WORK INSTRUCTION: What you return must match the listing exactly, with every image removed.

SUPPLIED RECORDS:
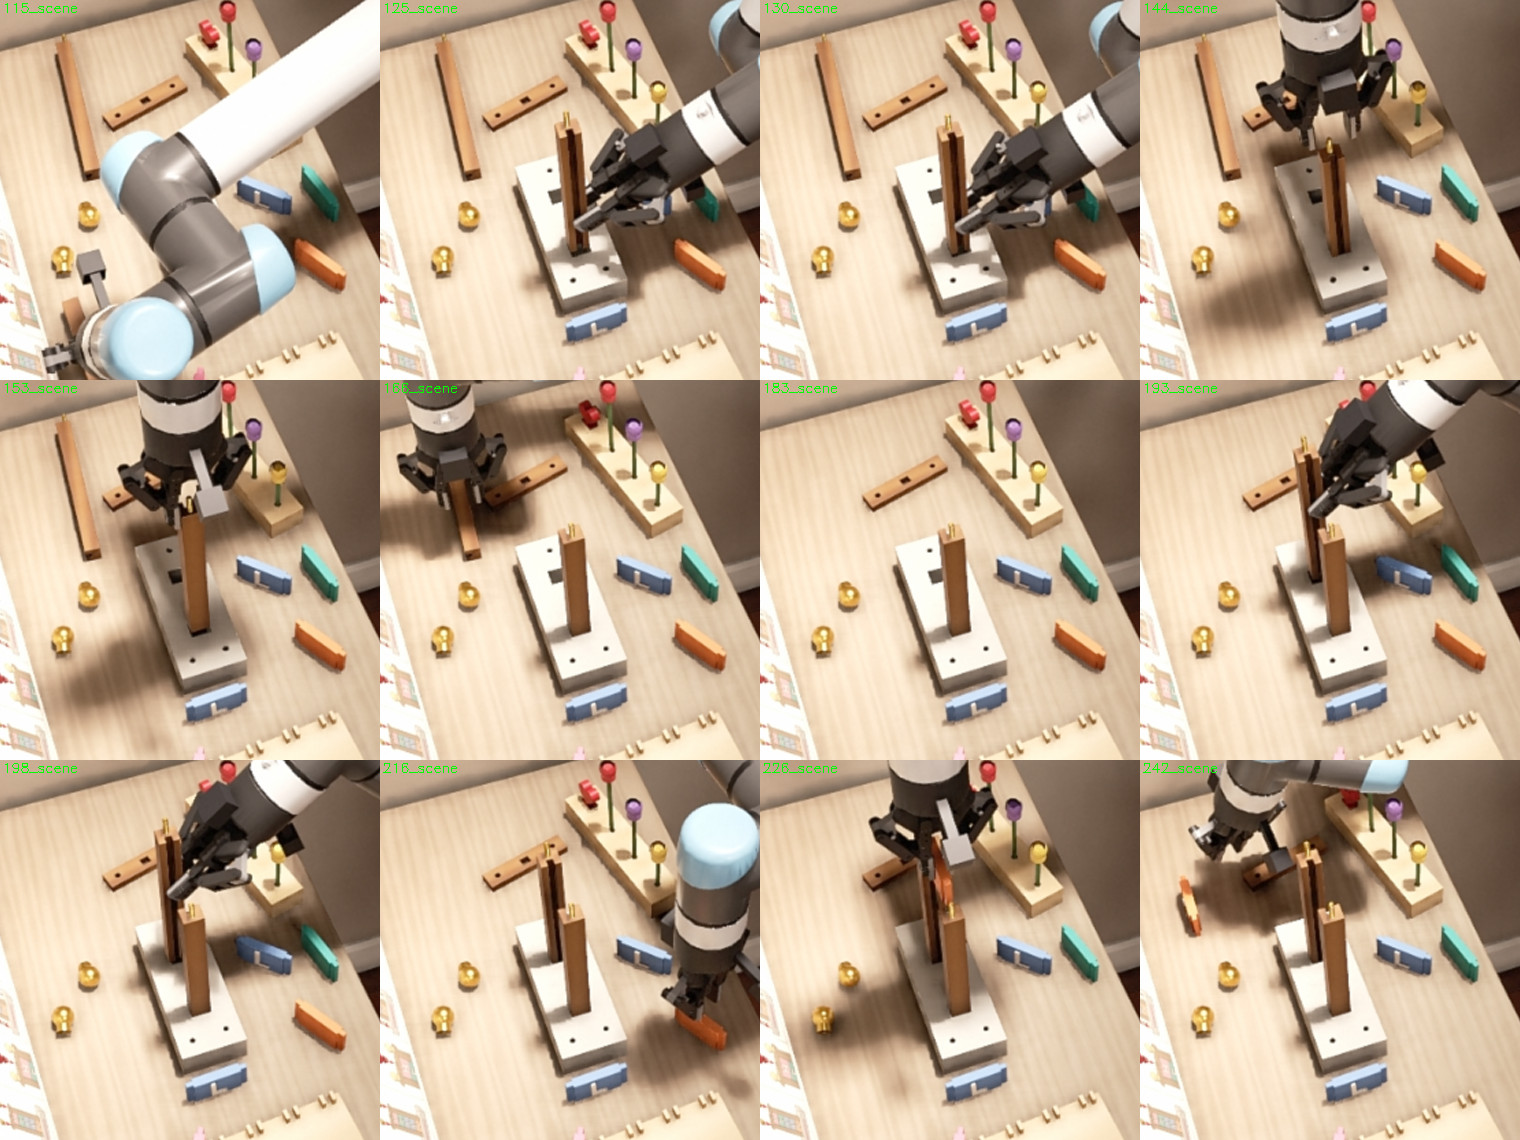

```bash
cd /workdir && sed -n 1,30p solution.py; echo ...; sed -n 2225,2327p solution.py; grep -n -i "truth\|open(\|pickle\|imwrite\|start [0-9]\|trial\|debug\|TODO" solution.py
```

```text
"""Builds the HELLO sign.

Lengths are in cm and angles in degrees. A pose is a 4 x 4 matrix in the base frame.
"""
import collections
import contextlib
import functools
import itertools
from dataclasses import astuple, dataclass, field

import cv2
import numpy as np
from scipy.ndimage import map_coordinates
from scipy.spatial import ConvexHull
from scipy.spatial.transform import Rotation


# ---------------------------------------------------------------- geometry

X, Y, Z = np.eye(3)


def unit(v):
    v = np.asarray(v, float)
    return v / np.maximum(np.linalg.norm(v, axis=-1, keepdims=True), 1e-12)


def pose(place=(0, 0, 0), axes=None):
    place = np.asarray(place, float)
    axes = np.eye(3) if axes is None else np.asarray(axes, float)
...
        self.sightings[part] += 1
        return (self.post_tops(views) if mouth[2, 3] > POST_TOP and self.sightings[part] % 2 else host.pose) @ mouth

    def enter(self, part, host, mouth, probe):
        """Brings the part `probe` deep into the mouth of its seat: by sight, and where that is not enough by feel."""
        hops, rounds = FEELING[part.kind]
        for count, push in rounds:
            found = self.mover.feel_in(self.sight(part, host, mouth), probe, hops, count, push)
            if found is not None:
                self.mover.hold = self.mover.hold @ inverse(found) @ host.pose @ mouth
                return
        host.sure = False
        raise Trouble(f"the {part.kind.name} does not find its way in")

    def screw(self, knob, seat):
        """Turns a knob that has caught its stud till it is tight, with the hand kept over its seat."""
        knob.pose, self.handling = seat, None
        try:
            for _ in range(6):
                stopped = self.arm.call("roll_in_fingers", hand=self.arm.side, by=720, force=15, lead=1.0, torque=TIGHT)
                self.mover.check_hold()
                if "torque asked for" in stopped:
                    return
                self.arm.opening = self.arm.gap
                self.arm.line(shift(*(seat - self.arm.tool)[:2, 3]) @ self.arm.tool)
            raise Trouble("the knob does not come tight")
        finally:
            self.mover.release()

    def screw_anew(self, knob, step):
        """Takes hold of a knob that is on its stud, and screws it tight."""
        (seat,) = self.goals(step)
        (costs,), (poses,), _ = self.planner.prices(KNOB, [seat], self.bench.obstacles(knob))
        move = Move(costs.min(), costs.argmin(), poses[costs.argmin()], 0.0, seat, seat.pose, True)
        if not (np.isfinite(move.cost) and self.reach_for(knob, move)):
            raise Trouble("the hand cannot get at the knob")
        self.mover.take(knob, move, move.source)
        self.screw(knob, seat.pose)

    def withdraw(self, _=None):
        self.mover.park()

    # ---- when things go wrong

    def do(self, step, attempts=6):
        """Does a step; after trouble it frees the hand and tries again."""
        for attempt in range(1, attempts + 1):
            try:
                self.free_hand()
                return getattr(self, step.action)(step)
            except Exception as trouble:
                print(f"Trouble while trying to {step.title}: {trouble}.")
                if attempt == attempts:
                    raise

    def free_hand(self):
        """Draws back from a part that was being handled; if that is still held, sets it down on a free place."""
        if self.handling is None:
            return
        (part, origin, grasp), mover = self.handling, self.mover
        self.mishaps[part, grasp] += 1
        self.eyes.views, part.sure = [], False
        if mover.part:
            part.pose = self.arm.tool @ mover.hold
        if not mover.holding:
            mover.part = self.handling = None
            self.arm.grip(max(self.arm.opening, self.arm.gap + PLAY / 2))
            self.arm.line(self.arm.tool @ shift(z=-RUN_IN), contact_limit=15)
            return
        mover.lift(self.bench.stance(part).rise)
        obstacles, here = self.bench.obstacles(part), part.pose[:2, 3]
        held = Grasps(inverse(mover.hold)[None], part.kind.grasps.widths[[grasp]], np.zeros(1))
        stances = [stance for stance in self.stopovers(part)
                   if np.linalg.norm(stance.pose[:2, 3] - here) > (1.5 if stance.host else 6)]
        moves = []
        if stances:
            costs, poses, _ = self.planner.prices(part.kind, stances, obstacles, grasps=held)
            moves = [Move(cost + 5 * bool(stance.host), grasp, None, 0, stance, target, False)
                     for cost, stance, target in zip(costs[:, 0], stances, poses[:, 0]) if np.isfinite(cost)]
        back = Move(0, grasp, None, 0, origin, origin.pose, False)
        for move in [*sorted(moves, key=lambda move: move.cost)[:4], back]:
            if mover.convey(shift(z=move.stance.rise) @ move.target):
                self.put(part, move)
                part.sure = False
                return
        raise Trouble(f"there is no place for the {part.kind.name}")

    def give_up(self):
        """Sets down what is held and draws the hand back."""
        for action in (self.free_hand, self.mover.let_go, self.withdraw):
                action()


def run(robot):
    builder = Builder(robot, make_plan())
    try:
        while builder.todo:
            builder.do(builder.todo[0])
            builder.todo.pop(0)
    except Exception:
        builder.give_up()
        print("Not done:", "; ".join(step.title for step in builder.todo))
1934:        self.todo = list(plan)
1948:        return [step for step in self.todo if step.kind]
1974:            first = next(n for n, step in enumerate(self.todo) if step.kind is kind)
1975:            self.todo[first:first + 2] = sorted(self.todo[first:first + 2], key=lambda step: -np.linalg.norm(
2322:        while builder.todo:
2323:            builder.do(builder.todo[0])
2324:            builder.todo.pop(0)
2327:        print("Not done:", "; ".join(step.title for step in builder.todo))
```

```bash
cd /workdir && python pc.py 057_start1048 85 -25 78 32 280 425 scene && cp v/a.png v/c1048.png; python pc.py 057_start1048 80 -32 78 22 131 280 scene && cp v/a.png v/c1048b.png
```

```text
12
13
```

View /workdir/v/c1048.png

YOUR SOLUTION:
```bash
cd /workdir && sed -n 1,30p solution.py; echo ...; sed -n 2225,2327p solution.py; grep -n -i "truth\|open(\|pickle\|imwrite\|start [0-9]\|trial\|debug\|TODO" solution.py
```

```text
"""Builds the HELLO sign.

Lengths are in cm and angles in degrees. A pose is a 4 x 4 matrix in the base frame.
"""
import collections
import contextlib
import functools
import itertools
from dataclasses import astuple, dataclass, field

import cv2
import numpy as np
from scipy.ndimage import map_coordinates
from scipy.spatial import ConvexHull
from scipy.spatial.transform import Rotation


# ---------------------------------------------------------------- geometry

X, Y, Z = np.eye(3)


def unit(v):
    v = np.asarray(v, float)
    return v / np.maximum(np.linalg.norm(v, axis=-1, keepdims=True), 1e-12)


def pose(place=(0, 0, 0), axes=None):
    place = np.asarray(place, float)
    axes = np.eye(3) if axes is None else np.asarray(axes, float)
...
        self.sightings[part] += 1
        return (self.post_tops(views) if mouth[2, 3] > POST_TOP and self.sightings[part] % 2 else host.pose) @ mouth

    def enter(self, part, host, mouth, probe):
        """Brings the part `probe` deep into the mouth of its seat: by sight, and where that is not enough by feel."""
        hops, rounds = FEELING[part.kind]
        for count, push in rounds:
            found = self.mover.feel_in(self.sight(part, host, mouth), probe, hops, count, push)
            if found is not None:
                self.mover.hold = self.mover.hold @ inverse(found) @ host.pose @ mouth
                return
        host.sure = False
        raise Trouble(f"the {part.kind.name} does not find its way in")

    def screw(self, knob, seat):
        """Turns a knob that has caught its stud till it is tight, with the hand kept over its seat."""
        knob.pose, self.handling = seat, None
        try:
            for _ in range(6):
                stopped = self.arm.call("roll_in_fingers", hand=self.arm.side, by=720, force=15, lead=1.0, torque=TIGHT)
                self.mover.check_hold()
                if "torque asked for" in stopped:
                    return
                self.arm.opening = self.arm.gap
                self.arm.line(shift(*(seat - self.arm.tool)[:2, 3]) @ self.arm.tool)
            raise Trouble("the knob does not come tight")
        finally:
            self.mover.release()

    def screw_anew(self, knob, step):
        """Takes hold of a knob that is on its stud, and screws it tight."""
        (seat,) = self.goals(step)
        (costs,), (poses,), _ = self.planner.prices(KNOB, [seat], self.bench.obstacles(knob))
        move = Move(costs.min(), costs.argmin(), poses[costs.argmin()], 0.0, seat, seat.pose, True)
        if not (np.isfinite(move.cost) and self.reach_for(knob, move)):
            raise Trouble("the hand cannot get at the knob")
        self.mover.take(knob, move, move.source)
        self.screw(knob, seat.pose)

    def withdraw(self, _=None):
        self.mover.park()

    # ---- when things go wrong

    def do(self, step, attempts=6):
        """Does a step; after trouble it frees the hand and tries again."""
        for attempt in range(1, attempts + 1):
            try:
                self.free_hand()
                return getattr(self, step.action)(step)
            except Exception as trouble:
                print(f"Trouble while trying to {step.title}: {trouble}.")
                if attempt == attempts:
                    raise

    def free_hand(self):
        """Draws back from a part that was being handled; if that is still held, sets it down on a free place."""
        if self.handling is None:
            return
        (part, origin, grasp), mover = self.handling, self.mover
        self.mishaps[part, grasp] += 1
        self.eyes.views, part.sure = [], False
        if mover.part:
            part.pose = self.arm.tool @ mover.hold
        if not mover.holding:
            mover.part = self.handling = None
            self.arm.grip(max(self.arm.opening, self.arm.gap + PLAY / 2))
            self.arm.line(self.arm.tool @ shift(z=-RUN_IN), contact_limit=15)
            return
        mover.lift(self.bench.stance(part).rise)
        obstacles, here = self.bench.obstacles(part), part.pose[:2, 3]
        held = Grasps(inverse(mover.hold)[None], part.kind.grasps.widths[[grasp]], np.zeros(1))
        stances = [stance for stance in self.stopovers(part)
                   if np.linalg.norm(stance.pose[:2, 3] - here) > (1.5 if stance.host else 6)]
        moves = []
        if stances:
            costs, poses, _ = self.planner.prices(part.kind, stances, obstacles, grasps=held)
            moves = [Move(cost + 5 * bool(stance.host), grasp, None, 0, stance, target, False)
                     for cost, stance, target in zip(costs[:, 0], stances, poses[:, 0]) if np.isfinite(cost)]
        back = Move(0, grasp, None, 0, origin, origin.pose, False)
        for move in [*sorted(moves, key=lambda move: move.cost)[:4], back]:
            if mover.convey(shift(z=move.stance.rise) @ move.target):
                self.put(part, move)
                part.sure = False
                return
        raise Trouble(f"there is no place for the {part.kind.name}")

    def give_up(self):
        """Sets down what is held and draws the hand back."""
        for action in (self.free_hand, self.mover.let_go, self.withdraw):
                action()


def run(robot):
    builder = Builder(robot, make_plan())
    try:
        while builder.todo:
            builder.do(builder.todo[0])
            builder.todo.pop(0)
    except Exception:
        builder.give_up()
        print("Not done:", "; ".join(step.title for step in builder.todo))
1934:        self.todo = list(plan)
1948:        return [step for step in self.todo if step.kind]
1974:            first = next(n for n, step in enumerate(self.todo) if step.kind is kind)
1975:            self.todo[first:first + 2] = sorted(self.todo[first:first + 2], key=lambda step: -np.linalg.norm(
2322:        while builder.todo:
2323:            builder.do(builder.todo[0])
2324:            builder.todo.pop(0)
2327:        print("Not done:", "; ".join(step.title for step in builder.todo))
```

```bash
cd /workdir && python pc.py 057_start1048 85 -25 78 32 280 425 scene && cp v/a.png v/c1048.png; python pc.py 057_start1048 80 -32 78 22 131 280 scene && cp v/a.png v/c1048b.png
```

```text
12
13
```

View /workdir/v/c1048.png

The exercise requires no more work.